An abscess is the body's way of trying to heal from an infection. Abscesses form
after bacteria, fungi, or other germs enter the body — usually through an open wound
like a cut — and cause an infection.
An abscess might appear on the skin, under the skin, in a tooth, or even deep inside
the body. On top of the skin, an abscess may look like an unhealed wound or a pimple.
Underneath the skin, it may create a swollen bump. A skin abscess might hurt and feel
warm when you touch it.
It's easier to tell if you have a skin abscess because you can see and touch it.
But when someone gets an abscess in another part of the body, there will still be
clues that something is wrong. With a tooth abscess, for example, people will feel
pain even though they can't see the abscess.
What Causes an Abscess?
Abscesses can form wherever the body is fighting off an infection. For example,
a skin abscess can appear when germs get into the body through an opening in the skin
(like a cut, insect sting, or burn).
Most germs don't belong in a healthy body and the immune
system knows it: It's the immune system's job to be on the lookout for infection.
After figuring out that something is wrong, it sends in the troops (otherwise known
as white blood cells) to destroy
whatever's causing the infection. Some of these white blood cells will end up in pus,
which also includes stuff like dead skin and dead germs.
The body considers pus garbage and will try to get rid of it. But when pus collects
in an abscess, it may not be able to drain out. As pus builds up, it can press against
the skin and surrounding
tissue, causing pain.
Some abscesses are caused by an irritant like an injected medication that was not
completely absorbed. Since they're not caused by infection, these kinds of abscesses
are called "sterile" abscesses. Sterile abscesses aren't as common as infected
abscesses, but they can happen on occasion.
How Are Abscesses Treated?
Most abscesses can be managed at home. If you think you have a skin abscess, avoid
touching, pushing, popping, or squeezing it. Doing that can spread the infection or
push it deeper inside the body, making things worse.
Try using a warm compress to see if that opens up the abscess so it can drain.
You can make a compress by wetting a washcloth with warm — not hot — water and placing
it over the abscess for several minutes. Do this a few times a day, and wash your
hands well before and after applying the washcloth.
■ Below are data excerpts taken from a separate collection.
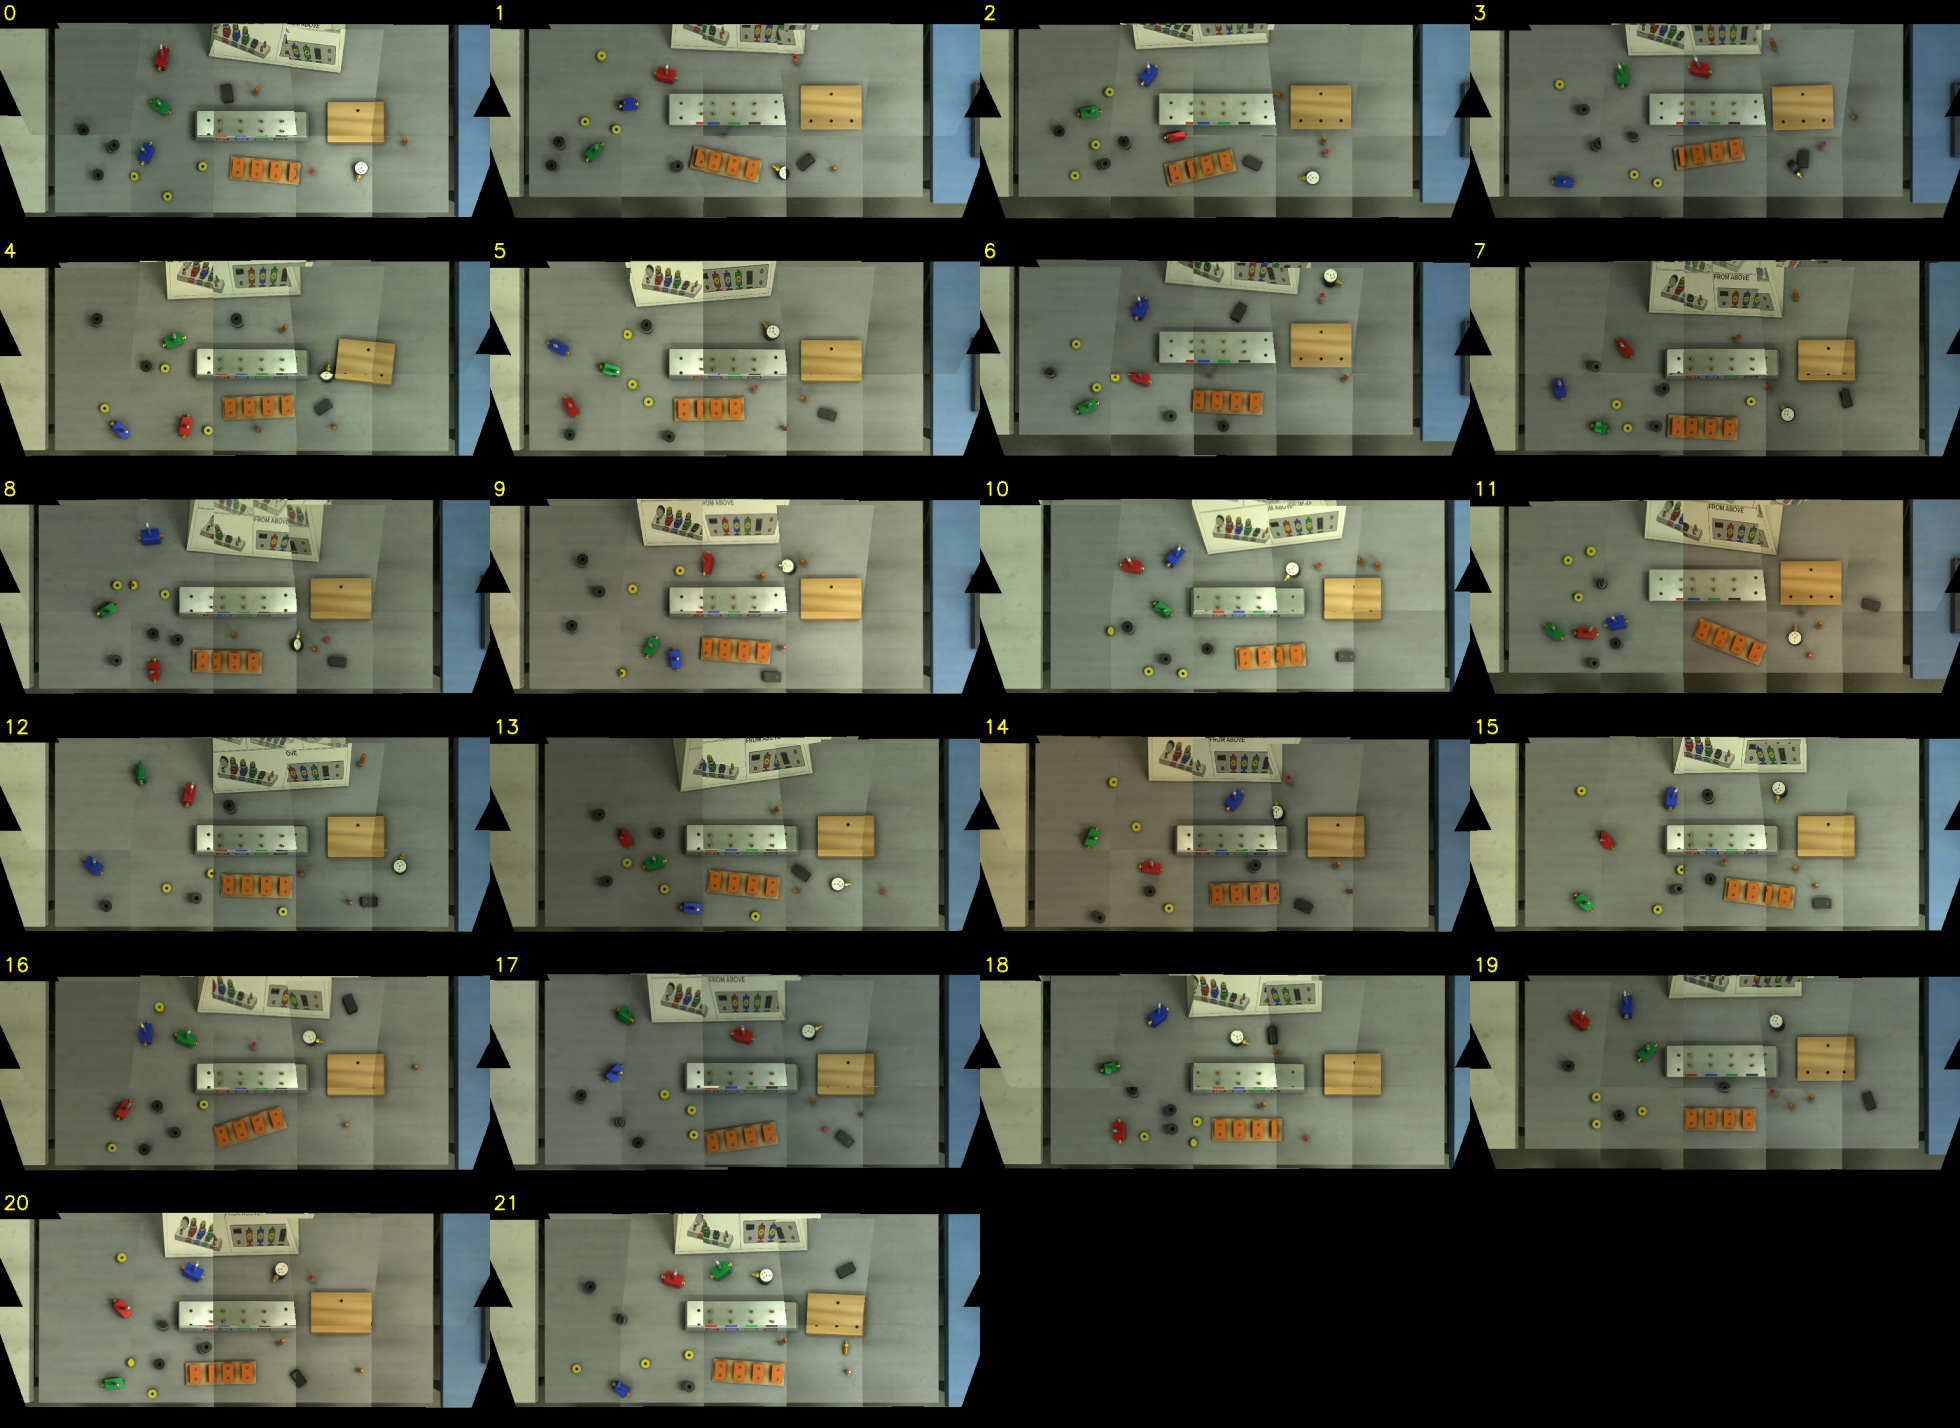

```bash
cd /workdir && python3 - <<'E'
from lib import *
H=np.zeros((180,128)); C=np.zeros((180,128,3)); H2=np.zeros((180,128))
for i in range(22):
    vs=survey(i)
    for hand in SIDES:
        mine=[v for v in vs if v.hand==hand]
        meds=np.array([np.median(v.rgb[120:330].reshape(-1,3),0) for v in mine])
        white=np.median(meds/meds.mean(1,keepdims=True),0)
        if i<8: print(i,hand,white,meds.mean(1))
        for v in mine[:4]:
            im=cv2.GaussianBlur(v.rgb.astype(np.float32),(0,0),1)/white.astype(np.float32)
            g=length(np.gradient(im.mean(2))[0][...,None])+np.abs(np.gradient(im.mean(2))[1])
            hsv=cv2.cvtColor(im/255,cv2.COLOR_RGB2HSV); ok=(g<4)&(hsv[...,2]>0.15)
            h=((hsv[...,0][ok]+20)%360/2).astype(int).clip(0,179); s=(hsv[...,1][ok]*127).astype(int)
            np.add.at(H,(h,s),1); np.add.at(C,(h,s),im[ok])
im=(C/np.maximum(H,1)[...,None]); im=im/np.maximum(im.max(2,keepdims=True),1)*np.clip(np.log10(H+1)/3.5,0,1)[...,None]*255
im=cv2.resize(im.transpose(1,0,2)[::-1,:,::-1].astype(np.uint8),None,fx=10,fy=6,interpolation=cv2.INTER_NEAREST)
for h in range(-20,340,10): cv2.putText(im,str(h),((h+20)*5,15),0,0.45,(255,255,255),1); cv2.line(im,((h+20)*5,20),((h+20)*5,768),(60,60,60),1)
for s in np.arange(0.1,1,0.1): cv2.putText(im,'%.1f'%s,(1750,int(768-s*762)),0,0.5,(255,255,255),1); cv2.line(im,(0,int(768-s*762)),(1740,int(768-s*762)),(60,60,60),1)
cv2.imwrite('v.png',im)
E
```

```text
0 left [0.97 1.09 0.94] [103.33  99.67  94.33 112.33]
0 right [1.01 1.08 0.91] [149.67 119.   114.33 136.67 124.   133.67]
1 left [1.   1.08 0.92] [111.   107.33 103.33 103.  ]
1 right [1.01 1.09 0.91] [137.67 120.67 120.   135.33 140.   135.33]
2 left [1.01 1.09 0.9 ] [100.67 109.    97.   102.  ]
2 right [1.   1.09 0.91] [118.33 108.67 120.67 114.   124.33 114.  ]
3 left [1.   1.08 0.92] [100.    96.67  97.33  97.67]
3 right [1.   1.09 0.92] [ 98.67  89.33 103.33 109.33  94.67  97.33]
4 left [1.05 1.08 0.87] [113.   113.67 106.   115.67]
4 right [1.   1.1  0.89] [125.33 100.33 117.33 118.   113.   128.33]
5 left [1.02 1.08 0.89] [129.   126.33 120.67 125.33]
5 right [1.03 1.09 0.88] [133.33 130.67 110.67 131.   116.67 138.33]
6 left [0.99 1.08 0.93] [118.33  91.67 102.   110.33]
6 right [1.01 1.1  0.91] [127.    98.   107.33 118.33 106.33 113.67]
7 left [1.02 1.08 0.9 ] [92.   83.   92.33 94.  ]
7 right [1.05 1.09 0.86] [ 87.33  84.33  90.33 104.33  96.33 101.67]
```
If the abscess opens on its own and drains, and the infection seems to clear up
in a couple of days, your body should heal on its own. If it doesn't, it's time to
call your doctor's office.
If you have tooth pain and you suspect there may be an infection, call your dentist.
When Should I Call a Doctor?
Sometimes, an abscess needs a doctor's care. If you notice any of these problems,
call your doctor:
A skin abscess becomes more painful, swollen, and red.
Red streaks develop around the infected area of skin.
You have pain or discomfort inside your body.
You have a fever or chills.
If a doctor thinks you have an abscess, he or she will decide if it needs to be
drained or if it can be treated another way, like with antibiotics.
If an abscess needs to be drained, the doctor will decide if it's best to pull
out the pus using a needle (called aspiration) or to make a small
cut in the abscess with a scalpel so the pus can drain out.
For a skin abscess, the doctor will probably use numbing medications before draining
an abscess so it's not too painful. After the doctor drains the abscess, he or she
may pack it with gauze. The gauze will soak up drainage and help the abscess heal.
An abscess that is deep inside the body might require surgery.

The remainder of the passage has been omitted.